The market has taken a nosedive recently, which prompted an interesting analysis by 538 on whether to sell or to hold during a market panic, i.e. when the S&P suffers a big decline. The folks at 538 propose that holding your assets is better than selling during the panic and buying back later.
To drive the point home, 538 included a simulation of a trader who sold upon downturns of 5% and bought back upon 3% rebounds. I wrote an algorithm to let you run similar simulations: you can clone the algo and tweak the parameters to try variations on this strategy. Perhaps you will find something useful. To get started:
- Press "Clone Algorithm." You'll be redirected to a window where you can edit your copy of the algorithm.
- Hit "Build." This runs a quick backtest on the algo.

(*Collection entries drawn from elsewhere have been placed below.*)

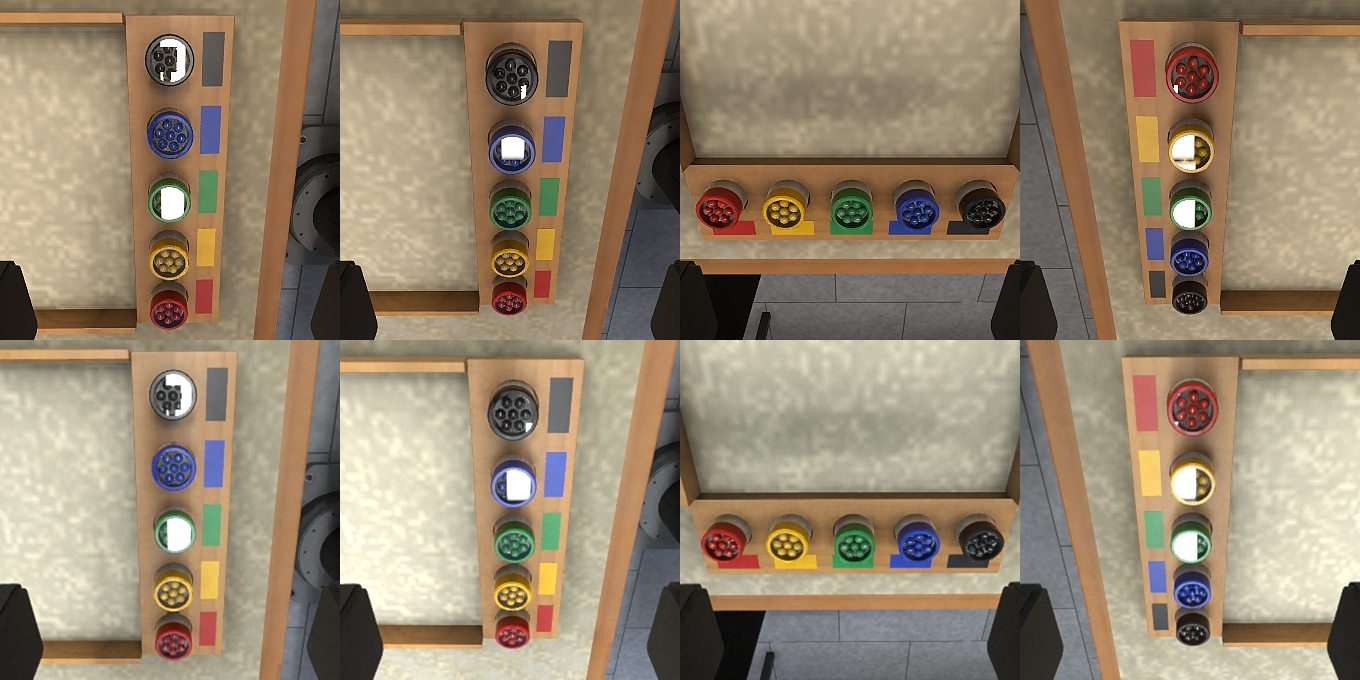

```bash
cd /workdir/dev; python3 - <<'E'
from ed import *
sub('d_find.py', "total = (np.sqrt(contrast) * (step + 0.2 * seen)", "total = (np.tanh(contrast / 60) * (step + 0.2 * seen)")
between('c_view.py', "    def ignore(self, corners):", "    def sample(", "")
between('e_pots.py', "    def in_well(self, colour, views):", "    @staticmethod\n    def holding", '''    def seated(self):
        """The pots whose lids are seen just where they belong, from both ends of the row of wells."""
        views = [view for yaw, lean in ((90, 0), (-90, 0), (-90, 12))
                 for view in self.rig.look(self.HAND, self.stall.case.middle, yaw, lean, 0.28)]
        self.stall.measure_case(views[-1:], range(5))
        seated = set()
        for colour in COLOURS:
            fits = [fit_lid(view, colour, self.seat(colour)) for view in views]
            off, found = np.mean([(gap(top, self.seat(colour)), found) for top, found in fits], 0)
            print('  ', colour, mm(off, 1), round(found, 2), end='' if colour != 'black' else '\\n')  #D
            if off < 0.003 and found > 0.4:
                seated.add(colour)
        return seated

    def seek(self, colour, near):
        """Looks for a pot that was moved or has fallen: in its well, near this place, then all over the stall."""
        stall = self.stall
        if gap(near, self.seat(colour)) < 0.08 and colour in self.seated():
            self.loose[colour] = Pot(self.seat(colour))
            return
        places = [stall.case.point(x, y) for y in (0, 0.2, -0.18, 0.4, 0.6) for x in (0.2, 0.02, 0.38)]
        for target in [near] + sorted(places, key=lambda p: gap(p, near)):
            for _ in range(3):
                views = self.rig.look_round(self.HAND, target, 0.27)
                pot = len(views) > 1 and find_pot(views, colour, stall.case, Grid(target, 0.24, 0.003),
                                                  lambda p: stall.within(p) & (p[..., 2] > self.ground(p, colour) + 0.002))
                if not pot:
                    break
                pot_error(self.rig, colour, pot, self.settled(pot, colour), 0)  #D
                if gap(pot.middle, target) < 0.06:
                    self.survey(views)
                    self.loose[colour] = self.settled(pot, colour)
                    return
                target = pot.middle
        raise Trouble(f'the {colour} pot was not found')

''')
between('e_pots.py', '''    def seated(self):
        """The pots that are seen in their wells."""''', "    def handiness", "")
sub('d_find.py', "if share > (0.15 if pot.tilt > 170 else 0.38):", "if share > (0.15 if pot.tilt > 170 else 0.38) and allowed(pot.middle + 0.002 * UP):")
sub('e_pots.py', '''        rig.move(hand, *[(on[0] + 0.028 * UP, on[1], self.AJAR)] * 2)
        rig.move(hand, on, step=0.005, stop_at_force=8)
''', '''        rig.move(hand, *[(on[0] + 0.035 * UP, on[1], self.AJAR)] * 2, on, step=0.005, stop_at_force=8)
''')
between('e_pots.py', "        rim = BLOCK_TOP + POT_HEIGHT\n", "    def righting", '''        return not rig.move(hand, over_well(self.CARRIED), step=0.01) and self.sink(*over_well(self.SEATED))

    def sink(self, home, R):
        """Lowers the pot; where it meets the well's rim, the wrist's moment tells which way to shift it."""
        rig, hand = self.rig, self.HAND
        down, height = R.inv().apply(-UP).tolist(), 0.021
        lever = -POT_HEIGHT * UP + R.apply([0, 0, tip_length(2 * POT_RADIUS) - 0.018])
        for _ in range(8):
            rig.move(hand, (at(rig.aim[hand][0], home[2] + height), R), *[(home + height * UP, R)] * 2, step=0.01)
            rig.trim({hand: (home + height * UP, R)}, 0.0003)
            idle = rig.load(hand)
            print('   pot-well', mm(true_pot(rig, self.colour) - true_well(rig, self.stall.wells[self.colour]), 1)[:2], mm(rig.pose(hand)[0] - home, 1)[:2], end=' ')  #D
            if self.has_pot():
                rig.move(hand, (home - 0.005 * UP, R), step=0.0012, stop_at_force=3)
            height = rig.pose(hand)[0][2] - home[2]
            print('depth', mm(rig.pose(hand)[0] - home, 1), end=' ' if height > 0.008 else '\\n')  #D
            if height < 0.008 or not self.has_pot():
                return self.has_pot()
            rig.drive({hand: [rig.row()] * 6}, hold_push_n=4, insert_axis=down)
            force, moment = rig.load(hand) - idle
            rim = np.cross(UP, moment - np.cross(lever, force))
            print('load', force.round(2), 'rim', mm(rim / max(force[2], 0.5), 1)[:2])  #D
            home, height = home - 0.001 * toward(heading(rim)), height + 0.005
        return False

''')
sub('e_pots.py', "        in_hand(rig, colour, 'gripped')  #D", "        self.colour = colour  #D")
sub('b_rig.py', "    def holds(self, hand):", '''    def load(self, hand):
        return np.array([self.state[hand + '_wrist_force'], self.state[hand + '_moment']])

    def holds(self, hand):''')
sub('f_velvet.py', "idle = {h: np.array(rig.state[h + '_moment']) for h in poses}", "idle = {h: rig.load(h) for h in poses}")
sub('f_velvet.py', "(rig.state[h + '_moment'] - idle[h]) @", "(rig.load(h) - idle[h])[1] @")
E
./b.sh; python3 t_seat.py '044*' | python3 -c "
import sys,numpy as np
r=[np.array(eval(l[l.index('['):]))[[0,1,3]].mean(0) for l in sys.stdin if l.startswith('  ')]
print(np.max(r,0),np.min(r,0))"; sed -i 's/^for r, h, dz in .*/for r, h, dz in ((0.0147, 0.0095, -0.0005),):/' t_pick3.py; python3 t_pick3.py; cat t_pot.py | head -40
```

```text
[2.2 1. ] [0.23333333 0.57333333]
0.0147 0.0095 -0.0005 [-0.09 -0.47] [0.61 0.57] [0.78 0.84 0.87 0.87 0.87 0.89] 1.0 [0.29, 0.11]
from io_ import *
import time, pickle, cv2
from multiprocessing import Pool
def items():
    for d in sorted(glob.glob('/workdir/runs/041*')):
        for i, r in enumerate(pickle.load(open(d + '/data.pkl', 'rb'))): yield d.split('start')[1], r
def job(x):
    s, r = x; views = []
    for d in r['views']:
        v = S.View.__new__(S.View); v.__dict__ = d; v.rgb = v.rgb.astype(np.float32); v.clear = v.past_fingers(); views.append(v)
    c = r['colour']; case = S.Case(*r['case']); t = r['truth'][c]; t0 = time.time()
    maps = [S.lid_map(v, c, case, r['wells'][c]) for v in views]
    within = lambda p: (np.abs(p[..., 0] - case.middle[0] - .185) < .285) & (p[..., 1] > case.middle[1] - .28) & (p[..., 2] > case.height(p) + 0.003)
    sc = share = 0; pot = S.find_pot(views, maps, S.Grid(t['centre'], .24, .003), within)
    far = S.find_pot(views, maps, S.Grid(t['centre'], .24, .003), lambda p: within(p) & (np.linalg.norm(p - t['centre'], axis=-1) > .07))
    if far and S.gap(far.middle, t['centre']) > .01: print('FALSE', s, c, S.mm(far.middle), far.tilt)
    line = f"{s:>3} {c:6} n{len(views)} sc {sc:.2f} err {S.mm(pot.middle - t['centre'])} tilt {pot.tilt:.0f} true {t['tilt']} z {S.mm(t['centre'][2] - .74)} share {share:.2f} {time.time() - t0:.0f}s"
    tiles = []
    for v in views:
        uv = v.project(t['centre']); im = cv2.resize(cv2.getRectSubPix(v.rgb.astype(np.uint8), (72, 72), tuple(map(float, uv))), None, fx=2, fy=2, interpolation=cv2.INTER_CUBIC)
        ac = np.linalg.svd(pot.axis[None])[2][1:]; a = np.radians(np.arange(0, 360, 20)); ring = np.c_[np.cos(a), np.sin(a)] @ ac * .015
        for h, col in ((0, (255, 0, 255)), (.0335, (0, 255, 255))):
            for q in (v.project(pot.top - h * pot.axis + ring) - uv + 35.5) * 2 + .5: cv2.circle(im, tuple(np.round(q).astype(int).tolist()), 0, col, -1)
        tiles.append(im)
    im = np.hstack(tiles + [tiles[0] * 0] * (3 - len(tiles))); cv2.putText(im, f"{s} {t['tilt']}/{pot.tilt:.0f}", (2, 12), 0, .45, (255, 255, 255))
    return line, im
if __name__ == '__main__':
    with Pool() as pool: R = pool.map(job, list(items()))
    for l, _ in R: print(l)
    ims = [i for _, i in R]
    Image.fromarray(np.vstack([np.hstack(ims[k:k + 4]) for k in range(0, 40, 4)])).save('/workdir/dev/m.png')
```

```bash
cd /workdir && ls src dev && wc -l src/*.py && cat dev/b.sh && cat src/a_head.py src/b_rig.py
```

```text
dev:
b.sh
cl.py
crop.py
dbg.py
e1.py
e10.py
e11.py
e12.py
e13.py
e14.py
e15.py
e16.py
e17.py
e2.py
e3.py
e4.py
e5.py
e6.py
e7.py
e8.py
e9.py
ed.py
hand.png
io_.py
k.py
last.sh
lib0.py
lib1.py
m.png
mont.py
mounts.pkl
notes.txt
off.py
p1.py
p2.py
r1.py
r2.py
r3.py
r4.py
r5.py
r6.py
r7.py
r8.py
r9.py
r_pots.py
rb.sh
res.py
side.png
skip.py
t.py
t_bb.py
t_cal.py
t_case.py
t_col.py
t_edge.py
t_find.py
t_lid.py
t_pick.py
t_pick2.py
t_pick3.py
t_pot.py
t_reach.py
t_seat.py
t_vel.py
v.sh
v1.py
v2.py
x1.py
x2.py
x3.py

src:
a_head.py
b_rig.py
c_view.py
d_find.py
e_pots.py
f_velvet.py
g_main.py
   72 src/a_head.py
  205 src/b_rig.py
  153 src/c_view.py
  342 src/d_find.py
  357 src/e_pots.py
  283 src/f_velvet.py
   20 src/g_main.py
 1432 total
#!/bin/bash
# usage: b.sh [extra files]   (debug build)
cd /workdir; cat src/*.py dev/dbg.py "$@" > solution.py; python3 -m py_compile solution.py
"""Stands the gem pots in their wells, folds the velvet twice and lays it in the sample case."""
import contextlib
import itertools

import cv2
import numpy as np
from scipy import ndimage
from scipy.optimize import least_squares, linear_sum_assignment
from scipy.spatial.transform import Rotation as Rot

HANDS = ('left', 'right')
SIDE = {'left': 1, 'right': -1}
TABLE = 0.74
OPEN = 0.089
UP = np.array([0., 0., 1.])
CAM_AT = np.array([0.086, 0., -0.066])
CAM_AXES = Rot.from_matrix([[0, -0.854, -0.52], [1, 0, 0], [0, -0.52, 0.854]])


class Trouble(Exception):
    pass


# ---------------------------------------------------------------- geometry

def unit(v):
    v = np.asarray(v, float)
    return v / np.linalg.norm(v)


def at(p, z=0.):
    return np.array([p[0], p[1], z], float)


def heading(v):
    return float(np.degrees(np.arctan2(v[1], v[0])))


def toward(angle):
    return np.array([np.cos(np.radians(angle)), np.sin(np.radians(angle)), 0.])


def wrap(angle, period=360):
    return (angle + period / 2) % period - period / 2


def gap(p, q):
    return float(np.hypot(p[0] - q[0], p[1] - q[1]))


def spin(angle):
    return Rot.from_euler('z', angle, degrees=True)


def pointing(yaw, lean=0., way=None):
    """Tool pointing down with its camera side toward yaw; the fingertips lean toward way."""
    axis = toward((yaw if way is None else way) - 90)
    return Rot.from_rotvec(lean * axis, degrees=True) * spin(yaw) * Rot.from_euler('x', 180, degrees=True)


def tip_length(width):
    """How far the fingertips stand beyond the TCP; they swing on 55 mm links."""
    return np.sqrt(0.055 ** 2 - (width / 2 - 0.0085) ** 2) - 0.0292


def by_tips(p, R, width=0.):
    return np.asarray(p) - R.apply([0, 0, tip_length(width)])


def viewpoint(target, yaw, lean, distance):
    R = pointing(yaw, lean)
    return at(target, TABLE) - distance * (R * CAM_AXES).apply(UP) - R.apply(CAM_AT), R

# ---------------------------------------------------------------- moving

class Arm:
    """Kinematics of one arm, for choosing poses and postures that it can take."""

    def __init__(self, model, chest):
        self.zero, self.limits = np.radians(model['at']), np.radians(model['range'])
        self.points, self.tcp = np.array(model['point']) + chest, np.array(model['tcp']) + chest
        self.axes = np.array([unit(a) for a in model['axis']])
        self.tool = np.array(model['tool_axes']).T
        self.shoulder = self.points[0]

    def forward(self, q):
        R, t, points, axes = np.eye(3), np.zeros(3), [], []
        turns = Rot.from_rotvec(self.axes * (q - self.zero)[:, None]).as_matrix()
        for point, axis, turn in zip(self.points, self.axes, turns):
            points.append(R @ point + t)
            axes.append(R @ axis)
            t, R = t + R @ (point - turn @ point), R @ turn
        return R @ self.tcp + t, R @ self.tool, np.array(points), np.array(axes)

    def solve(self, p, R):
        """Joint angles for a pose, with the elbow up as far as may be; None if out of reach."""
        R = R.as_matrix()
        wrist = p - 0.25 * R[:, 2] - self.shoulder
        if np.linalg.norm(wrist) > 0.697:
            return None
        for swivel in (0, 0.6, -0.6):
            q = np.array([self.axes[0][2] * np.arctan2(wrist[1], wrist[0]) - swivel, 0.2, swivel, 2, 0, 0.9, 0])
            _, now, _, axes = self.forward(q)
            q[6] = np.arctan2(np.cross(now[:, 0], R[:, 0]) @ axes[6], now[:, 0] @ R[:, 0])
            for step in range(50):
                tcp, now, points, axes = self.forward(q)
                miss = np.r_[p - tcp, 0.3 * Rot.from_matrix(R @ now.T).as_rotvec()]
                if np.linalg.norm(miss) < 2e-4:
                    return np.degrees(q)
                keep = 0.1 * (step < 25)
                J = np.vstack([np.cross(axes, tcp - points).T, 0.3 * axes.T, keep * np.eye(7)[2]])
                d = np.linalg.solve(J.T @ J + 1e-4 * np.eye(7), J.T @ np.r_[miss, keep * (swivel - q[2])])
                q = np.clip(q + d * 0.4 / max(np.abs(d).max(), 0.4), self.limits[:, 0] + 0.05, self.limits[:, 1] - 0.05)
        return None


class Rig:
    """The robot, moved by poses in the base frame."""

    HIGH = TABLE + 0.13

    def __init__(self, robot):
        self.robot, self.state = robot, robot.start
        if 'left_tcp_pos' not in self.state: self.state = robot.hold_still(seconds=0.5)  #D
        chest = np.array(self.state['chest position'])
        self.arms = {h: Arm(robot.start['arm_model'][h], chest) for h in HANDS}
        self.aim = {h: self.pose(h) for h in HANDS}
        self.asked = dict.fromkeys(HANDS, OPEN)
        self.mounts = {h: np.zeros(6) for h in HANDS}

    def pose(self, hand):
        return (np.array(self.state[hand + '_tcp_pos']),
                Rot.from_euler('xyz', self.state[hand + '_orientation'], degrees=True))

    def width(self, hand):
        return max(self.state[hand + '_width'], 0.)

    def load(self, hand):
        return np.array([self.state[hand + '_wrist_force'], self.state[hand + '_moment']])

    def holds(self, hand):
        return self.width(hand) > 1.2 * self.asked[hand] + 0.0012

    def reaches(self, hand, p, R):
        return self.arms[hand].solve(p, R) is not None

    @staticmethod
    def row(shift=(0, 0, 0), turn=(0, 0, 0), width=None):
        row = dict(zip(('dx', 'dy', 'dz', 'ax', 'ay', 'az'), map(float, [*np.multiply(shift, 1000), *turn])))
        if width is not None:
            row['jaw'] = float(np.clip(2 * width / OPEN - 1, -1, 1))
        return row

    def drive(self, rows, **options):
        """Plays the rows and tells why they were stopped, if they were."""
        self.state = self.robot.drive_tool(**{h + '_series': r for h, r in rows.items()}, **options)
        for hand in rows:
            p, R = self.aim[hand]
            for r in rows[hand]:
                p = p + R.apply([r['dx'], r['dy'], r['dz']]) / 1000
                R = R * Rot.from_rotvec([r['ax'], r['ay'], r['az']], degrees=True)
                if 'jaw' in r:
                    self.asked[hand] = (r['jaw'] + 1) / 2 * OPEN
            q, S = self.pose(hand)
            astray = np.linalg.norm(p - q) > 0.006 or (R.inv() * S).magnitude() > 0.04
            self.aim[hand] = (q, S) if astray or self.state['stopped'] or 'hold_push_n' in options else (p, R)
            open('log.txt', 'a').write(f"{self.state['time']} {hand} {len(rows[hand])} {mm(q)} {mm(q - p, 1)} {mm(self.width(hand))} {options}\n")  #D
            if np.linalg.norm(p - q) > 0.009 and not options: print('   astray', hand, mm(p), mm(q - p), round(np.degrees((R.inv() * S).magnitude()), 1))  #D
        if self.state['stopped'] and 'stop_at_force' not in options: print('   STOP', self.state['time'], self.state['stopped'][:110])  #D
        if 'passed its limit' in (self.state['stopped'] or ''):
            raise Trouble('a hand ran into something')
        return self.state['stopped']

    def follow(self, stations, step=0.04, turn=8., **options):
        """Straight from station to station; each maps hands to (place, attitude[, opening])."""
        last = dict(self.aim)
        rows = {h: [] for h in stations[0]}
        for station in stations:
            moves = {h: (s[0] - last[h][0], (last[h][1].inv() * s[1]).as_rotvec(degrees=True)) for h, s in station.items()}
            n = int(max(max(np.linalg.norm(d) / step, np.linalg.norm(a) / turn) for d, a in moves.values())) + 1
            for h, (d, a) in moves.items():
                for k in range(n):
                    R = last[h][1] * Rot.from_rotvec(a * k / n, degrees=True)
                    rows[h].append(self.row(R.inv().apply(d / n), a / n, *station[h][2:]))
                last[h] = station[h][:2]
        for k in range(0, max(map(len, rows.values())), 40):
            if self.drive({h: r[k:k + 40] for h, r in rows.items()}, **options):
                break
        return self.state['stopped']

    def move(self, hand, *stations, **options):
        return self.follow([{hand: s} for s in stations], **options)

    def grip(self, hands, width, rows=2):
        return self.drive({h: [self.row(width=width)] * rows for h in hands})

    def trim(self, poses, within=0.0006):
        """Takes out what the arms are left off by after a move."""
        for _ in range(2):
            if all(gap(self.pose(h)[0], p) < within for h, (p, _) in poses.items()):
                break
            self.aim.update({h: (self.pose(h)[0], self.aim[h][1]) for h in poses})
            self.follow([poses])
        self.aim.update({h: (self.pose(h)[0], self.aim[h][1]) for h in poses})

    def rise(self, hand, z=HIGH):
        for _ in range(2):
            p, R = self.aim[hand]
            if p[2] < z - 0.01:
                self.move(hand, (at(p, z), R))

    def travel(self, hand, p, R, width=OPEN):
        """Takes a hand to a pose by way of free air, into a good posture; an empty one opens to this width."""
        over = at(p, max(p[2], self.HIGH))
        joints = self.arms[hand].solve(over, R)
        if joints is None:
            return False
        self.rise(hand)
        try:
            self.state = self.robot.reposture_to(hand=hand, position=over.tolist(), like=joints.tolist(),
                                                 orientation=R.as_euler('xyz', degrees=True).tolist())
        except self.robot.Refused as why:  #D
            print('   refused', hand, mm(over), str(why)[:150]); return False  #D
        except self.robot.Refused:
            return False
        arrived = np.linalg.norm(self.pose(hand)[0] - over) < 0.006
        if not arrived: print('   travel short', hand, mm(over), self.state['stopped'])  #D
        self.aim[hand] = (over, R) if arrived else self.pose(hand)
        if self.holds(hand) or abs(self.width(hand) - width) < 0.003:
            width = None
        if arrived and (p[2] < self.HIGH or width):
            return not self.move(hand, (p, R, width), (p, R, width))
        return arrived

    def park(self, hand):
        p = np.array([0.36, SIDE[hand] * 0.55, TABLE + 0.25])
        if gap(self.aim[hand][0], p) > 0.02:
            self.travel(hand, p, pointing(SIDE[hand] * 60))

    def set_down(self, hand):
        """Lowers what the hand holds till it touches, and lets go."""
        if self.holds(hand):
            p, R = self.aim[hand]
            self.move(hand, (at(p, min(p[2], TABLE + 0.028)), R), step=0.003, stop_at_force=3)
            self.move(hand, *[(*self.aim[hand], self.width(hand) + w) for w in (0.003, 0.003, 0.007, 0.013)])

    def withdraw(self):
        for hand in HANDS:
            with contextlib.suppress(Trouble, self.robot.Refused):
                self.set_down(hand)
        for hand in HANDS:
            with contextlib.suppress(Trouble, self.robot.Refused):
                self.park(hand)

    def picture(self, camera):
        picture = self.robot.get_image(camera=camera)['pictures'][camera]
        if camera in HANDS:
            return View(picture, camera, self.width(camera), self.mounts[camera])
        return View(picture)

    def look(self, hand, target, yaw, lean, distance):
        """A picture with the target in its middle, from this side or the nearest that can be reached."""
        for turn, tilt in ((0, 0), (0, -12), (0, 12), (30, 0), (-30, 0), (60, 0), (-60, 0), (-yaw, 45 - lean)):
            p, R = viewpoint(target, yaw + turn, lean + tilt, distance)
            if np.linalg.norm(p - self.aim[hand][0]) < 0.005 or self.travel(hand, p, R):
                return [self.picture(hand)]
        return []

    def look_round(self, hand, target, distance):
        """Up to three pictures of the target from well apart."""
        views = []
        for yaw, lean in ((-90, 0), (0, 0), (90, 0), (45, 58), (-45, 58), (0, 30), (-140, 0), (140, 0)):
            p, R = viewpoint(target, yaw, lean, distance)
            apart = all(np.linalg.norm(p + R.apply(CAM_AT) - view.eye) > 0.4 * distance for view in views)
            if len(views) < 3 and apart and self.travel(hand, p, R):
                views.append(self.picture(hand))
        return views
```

- Change the n and m parameters!
- Hit "Build."
My experience was that it's difficult to meaningfully outperform SPY with such a simple strategy (and in the case of outperformance, to ensure that the result was not due to overfitting). The problem is basically twofold:
1. Movements in price are not very indicative of future movement.
2. Detecting a loss requires taking a loss to begin with. Detecting a gain requires letting the equity appreciate before purchasing.
For many simple, risk-averse strategies that trade SPY, the second point implies that the strategy will underperform SPY. It is possible to improve results by shorting and optimizing n/m pairs (both of which I will do in future notebooks), but at that level of effort, it is probably better to develop a reasonably market-neutral trading strategy to manage the portfolio.